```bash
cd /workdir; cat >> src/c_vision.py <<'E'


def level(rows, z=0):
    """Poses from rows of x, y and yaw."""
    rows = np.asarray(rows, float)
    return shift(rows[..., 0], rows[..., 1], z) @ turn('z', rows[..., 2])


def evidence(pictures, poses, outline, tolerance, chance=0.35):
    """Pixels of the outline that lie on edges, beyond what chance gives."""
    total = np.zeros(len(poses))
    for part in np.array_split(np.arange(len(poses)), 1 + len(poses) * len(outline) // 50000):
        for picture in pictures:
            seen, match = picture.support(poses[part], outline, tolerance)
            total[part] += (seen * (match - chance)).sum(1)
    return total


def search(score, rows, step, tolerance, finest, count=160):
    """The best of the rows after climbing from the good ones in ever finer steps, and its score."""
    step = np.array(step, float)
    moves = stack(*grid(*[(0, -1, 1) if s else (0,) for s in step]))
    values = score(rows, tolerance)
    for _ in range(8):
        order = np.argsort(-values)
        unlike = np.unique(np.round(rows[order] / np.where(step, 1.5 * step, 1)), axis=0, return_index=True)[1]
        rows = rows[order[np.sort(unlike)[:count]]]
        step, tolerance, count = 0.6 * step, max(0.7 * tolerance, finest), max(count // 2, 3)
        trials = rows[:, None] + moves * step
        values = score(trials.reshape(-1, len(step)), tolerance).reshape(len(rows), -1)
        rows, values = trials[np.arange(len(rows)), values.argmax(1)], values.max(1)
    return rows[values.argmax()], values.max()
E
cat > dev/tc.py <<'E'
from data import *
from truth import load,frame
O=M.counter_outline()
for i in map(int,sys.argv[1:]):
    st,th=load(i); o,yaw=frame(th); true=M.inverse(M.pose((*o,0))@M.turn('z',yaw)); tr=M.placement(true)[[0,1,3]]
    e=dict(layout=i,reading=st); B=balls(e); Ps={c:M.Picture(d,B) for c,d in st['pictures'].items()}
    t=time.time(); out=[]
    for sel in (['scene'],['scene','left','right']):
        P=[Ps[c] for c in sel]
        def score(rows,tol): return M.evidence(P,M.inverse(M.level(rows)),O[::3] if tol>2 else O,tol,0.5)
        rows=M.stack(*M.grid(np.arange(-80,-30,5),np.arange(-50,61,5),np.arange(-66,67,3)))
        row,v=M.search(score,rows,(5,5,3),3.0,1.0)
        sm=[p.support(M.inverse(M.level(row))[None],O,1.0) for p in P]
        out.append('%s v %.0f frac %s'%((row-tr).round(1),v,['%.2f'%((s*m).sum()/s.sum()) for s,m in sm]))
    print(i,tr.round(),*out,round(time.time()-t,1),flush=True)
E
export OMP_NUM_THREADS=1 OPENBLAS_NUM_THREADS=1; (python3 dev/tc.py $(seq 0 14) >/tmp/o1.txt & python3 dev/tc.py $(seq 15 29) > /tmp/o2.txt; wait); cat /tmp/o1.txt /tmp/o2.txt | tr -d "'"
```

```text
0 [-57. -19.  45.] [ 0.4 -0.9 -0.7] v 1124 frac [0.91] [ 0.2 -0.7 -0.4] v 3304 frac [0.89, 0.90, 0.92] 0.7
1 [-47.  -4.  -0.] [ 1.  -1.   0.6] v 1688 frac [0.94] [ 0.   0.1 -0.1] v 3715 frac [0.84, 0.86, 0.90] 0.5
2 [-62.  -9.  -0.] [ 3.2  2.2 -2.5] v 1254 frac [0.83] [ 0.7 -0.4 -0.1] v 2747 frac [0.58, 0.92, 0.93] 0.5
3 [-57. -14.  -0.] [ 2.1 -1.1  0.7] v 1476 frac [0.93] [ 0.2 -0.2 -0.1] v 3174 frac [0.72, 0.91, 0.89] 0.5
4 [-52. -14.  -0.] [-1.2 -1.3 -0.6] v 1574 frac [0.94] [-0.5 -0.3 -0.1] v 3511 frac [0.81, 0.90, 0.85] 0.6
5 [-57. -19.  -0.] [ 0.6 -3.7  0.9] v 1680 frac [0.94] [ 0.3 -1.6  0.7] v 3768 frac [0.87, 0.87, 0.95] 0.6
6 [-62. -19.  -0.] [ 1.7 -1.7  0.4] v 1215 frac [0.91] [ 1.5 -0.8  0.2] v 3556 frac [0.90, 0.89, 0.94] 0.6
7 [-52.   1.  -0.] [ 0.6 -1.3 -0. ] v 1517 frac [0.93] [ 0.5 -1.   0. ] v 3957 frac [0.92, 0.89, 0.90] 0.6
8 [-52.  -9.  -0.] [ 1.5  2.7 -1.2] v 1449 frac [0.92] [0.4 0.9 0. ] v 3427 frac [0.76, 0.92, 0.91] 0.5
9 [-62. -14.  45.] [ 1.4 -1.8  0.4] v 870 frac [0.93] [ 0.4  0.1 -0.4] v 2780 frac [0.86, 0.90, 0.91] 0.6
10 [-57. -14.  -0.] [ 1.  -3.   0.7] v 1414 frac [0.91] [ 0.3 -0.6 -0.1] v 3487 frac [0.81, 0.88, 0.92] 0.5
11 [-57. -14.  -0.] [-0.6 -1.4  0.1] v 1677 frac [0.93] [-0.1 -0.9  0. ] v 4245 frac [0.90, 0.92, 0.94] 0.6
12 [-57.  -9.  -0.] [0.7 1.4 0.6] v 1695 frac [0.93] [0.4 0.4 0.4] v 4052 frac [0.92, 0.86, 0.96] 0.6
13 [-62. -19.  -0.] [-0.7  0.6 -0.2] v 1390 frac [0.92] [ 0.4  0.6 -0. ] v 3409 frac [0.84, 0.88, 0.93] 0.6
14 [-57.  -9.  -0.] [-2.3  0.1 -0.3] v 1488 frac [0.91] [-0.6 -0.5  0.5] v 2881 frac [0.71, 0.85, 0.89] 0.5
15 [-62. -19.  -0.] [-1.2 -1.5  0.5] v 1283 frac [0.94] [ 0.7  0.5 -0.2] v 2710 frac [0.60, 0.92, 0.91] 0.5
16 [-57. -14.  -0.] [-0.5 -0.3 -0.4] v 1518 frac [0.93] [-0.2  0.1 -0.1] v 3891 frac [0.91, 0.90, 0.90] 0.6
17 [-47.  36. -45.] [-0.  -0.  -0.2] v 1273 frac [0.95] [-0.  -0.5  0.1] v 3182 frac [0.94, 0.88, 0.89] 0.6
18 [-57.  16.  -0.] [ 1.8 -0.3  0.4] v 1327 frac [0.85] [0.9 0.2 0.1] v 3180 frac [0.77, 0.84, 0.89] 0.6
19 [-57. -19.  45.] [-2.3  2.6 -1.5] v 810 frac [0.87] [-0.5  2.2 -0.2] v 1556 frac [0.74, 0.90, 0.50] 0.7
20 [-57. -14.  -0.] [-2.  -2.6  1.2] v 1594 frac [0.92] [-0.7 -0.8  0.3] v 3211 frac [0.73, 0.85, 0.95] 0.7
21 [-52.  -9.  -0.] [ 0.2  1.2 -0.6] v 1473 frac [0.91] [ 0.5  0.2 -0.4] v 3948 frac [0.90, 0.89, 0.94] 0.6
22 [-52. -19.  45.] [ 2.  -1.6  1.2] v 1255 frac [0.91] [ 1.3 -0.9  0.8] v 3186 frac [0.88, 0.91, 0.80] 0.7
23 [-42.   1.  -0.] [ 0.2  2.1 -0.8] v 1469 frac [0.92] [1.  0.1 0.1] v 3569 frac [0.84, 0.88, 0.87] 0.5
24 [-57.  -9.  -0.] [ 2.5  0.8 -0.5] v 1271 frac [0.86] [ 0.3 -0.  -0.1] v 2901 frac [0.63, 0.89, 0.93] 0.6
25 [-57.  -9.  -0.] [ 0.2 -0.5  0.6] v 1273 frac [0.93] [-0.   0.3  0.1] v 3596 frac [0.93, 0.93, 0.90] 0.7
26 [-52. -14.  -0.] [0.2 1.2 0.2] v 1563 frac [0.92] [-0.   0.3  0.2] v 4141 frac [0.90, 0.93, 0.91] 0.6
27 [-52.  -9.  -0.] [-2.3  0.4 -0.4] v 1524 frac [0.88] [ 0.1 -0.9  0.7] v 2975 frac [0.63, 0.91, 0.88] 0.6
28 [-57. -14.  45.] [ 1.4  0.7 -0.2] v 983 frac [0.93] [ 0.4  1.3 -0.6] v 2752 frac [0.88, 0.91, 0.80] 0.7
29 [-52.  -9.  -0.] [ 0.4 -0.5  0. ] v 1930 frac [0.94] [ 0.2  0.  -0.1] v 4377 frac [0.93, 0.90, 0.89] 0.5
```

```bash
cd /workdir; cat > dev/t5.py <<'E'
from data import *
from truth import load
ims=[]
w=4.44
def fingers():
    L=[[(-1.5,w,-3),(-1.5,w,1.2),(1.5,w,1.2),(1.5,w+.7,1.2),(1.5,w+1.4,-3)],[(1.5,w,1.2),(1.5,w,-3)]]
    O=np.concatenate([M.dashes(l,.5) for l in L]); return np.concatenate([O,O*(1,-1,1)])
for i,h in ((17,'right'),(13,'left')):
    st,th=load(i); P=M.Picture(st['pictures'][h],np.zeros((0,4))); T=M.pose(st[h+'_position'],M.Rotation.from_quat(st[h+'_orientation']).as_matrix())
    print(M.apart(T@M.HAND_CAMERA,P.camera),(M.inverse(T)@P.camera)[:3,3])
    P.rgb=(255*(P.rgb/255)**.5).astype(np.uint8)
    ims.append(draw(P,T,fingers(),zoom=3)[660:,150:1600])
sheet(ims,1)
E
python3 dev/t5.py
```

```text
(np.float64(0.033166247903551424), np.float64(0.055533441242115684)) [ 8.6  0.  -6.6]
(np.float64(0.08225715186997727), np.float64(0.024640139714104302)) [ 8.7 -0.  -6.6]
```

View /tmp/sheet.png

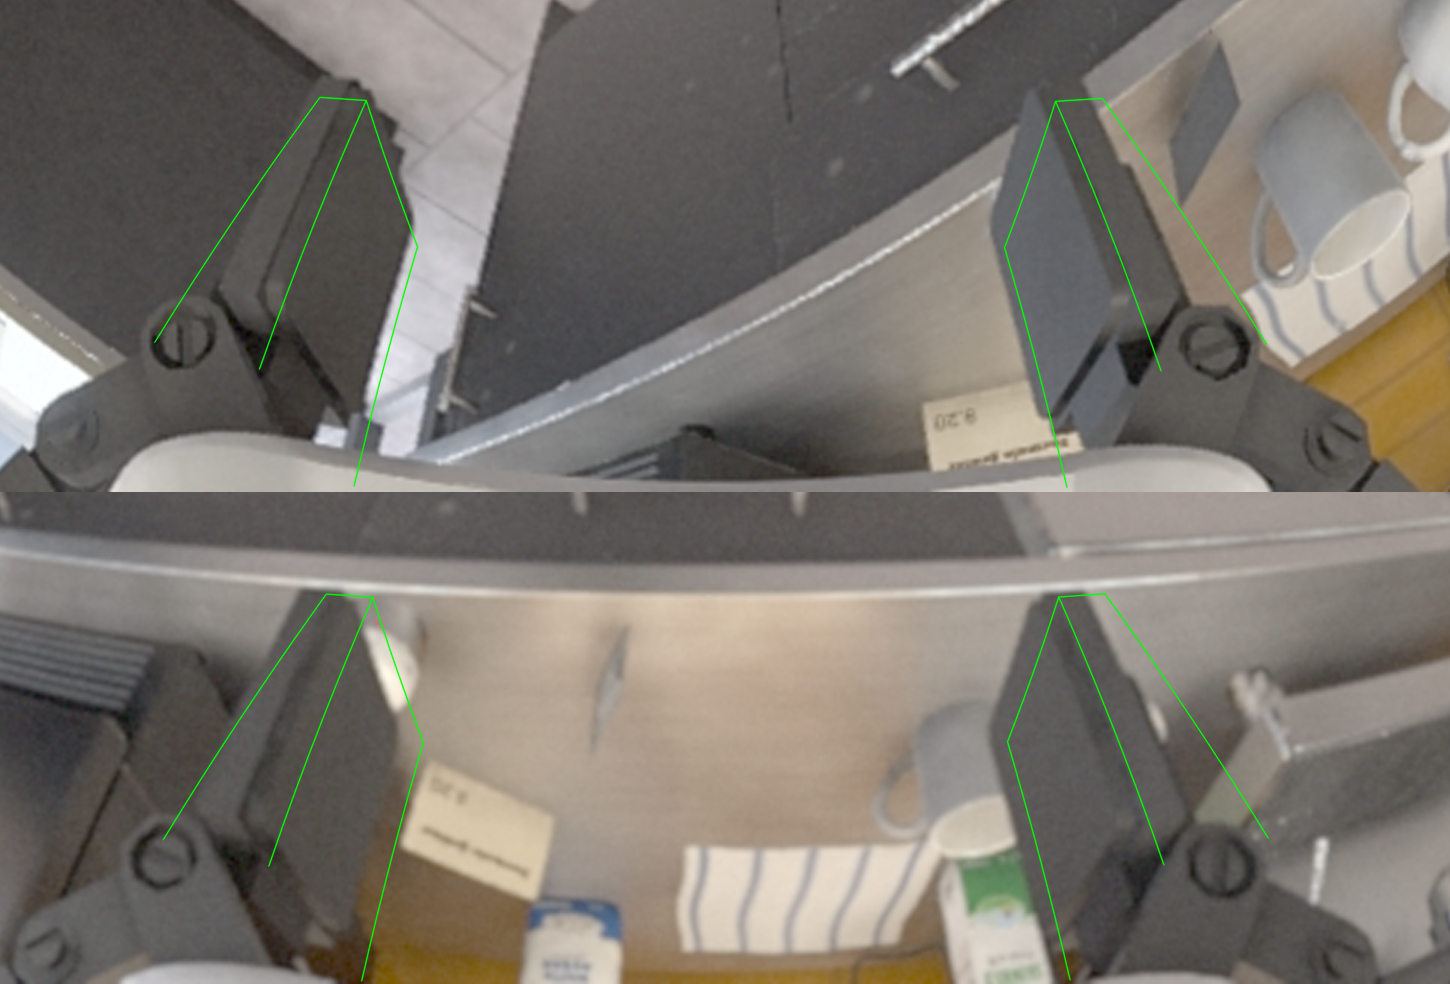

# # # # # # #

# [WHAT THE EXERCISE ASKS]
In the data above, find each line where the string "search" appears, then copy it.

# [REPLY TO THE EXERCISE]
def search(score, rows, step, tolerance, finest, count=160):
        row,v=M.search(score,rows,(5,5,3),3.0,1.0)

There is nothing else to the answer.